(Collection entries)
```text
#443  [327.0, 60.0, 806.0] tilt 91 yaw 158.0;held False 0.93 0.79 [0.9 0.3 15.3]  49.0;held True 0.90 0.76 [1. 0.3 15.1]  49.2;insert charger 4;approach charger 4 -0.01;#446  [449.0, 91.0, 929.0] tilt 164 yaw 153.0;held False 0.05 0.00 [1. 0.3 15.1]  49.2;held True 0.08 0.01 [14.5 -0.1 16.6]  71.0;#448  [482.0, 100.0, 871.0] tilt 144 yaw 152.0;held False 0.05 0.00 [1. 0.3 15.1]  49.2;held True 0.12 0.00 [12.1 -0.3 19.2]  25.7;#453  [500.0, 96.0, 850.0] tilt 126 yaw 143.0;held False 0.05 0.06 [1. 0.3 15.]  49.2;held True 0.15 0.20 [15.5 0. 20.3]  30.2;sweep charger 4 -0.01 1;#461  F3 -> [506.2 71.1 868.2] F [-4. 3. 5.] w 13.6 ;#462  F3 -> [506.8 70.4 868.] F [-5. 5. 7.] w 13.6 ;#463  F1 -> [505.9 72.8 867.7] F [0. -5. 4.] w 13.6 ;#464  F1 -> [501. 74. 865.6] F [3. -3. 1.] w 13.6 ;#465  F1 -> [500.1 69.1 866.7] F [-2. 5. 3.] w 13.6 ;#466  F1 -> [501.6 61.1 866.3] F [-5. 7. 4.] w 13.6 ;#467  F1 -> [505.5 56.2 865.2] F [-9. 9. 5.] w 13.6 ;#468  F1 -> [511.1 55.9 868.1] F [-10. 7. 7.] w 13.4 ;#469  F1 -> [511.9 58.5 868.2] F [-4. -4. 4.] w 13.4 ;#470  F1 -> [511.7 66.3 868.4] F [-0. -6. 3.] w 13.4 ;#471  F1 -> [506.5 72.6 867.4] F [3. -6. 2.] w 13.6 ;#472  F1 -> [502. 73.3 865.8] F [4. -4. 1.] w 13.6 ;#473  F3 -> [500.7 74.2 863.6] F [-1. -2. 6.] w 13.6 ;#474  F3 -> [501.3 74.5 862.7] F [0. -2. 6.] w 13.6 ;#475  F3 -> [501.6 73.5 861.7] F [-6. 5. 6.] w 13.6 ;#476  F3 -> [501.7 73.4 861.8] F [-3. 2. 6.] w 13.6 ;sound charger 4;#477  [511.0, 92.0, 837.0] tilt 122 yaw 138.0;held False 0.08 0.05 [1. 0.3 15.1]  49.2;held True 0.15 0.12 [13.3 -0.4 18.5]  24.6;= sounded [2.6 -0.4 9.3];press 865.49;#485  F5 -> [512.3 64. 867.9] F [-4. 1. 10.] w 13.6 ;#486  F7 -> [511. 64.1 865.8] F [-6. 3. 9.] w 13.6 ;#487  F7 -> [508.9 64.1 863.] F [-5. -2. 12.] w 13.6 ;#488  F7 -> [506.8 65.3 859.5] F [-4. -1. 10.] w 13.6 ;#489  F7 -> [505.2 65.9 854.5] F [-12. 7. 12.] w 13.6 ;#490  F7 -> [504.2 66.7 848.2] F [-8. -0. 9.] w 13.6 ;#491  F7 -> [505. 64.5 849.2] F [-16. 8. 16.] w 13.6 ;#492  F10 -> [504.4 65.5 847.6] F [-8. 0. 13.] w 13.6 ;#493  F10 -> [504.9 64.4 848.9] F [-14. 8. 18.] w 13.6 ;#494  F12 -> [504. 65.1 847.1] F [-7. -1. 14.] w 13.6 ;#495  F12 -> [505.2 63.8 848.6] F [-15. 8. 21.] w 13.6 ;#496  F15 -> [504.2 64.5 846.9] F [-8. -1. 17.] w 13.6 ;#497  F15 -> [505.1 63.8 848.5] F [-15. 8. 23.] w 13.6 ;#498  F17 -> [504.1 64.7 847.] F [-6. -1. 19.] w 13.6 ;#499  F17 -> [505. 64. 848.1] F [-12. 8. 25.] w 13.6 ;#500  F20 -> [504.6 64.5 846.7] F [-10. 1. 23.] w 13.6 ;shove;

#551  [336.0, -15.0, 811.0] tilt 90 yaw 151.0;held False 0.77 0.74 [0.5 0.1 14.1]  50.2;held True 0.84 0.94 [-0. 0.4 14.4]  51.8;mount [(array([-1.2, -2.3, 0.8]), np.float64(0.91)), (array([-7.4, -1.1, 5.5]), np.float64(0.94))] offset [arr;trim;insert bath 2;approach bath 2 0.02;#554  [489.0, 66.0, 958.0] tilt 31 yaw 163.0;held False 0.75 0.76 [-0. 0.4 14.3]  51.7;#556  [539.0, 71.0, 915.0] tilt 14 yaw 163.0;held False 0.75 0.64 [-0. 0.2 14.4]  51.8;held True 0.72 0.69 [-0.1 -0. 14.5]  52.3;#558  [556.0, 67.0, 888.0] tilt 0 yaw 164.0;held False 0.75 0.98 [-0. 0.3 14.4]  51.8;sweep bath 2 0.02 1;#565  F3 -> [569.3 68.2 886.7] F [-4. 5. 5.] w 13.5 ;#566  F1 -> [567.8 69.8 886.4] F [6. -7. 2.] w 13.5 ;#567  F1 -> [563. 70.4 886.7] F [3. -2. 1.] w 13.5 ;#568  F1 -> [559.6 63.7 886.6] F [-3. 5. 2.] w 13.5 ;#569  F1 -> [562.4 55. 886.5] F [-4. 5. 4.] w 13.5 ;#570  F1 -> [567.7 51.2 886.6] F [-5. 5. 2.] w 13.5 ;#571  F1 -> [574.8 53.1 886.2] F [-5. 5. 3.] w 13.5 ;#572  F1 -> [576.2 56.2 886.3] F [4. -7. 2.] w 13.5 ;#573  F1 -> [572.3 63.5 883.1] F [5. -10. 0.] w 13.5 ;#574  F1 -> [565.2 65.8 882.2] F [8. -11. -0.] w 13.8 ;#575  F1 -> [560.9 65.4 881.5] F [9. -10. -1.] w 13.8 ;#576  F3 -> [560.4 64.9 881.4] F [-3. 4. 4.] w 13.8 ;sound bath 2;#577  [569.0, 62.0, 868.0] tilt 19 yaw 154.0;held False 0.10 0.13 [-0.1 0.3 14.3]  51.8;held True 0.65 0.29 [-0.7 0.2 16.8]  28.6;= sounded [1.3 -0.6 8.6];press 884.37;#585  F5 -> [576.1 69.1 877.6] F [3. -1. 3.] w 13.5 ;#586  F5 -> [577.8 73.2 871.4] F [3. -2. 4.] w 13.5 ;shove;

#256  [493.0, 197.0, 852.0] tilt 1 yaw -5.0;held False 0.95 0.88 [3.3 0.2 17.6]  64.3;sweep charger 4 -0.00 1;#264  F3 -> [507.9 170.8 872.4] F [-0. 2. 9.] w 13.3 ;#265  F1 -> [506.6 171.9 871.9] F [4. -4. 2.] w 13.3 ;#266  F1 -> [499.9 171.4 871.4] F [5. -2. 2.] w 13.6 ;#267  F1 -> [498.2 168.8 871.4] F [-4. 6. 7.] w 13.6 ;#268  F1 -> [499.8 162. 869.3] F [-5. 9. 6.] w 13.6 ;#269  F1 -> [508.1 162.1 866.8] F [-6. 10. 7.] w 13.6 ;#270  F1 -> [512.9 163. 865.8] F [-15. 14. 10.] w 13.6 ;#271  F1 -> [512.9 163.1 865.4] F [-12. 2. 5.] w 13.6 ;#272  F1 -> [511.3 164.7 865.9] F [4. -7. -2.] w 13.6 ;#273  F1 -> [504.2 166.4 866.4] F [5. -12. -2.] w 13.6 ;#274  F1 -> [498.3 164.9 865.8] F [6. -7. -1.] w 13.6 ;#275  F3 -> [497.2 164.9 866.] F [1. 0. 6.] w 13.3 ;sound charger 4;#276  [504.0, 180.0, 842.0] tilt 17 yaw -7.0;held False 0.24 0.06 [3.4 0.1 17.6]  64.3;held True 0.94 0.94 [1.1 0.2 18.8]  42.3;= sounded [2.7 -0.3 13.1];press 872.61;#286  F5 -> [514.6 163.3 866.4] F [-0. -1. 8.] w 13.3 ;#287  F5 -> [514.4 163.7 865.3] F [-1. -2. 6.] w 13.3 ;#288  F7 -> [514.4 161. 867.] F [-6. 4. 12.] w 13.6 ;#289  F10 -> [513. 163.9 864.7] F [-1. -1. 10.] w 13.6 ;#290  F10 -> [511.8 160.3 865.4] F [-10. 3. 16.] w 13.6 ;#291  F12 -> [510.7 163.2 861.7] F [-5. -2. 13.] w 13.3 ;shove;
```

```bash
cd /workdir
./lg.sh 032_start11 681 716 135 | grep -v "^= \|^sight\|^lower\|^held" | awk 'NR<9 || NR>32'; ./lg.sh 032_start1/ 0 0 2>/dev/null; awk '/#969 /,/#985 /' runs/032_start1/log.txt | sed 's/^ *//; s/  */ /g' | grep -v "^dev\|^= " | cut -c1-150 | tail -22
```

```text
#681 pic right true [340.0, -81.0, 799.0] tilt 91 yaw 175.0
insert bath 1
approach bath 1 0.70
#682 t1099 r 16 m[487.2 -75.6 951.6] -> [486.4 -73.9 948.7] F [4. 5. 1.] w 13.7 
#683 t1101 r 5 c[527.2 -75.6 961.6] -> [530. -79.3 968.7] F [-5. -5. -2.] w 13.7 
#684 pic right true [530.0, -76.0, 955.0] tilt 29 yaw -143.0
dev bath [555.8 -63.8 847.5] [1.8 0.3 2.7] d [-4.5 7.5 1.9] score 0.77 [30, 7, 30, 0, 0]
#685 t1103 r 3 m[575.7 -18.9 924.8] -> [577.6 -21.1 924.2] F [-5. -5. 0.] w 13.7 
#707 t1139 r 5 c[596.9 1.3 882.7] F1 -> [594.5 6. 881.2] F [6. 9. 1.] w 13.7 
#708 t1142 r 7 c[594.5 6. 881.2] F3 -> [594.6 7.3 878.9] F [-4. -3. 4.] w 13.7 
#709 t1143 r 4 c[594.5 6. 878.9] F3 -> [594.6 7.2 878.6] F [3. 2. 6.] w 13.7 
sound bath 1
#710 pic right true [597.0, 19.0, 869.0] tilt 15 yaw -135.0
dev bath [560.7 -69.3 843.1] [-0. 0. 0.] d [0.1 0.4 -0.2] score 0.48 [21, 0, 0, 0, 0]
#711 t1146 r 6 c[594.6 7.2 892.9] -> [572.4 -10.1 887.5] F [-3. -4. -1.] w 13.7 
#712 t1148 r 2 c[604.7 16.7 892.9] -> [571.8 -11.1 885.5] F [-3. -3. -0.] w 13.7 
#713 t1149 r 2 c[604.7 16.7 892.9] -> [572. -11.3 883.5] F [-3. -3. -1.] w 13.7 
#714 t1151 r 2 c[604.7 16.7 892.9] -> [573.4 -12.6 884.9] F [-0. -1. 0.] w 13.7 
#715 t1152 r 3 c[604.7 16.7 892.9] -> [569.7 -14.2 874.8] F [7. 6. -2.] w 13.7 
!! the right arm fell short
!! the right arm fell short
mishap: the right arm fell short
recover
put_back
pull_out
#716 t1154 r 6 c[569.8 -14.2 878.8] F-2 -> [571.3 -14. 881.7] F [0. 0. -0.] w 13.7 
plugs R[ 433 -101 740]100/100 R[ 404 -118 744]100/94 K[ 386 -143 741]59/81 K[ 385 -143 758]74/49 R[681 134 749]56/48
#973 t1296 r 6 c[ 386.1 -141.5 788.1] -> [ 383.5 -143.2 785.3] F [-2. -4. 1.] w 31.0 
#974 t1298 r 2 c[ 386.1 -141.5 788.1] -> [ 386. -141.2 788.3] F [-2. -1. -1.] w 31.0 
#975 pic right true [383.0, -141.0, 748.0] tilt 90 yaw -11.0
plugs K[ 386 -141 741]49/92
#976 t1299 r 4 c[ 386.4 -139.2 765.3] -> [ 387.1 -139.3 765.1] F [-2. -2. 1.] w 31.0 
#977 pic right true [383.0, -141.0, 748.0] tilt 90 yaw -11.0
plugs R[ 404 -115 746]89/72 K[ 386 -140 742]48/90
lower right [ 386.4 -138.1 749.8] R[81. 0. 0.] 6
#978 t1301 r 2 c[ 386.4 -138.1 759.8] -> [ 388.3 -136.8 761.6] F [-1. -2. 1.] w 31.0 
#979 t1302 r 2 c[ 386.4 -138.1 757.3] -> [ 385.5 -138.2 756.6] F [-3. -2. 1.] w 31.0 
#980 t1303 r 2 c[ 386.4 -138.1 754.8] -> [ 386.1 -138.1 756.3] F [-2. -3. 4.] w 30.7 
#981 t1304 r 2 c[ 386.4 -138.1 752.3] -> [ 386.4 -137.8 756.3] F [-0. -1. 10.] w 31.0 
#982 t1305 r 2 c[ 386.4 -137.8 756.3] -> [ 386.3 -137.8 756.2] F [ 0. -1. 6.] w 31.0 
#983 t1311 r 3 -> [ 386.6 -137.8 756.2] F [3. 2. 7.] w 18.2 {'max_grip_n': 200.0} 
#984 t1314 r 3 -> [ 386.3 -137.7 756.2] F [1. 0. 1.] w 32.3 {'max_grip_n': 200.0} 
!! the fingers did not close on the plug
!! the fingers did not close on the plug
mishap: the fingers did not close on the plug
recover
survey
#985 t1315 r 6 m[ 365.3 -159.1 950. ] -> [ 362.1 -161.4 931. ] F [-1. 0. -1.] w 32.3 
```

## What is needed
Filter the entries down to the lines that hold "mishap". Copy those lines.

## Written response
mishap: the right arm fell short
mishap: the fingers did not close on the plug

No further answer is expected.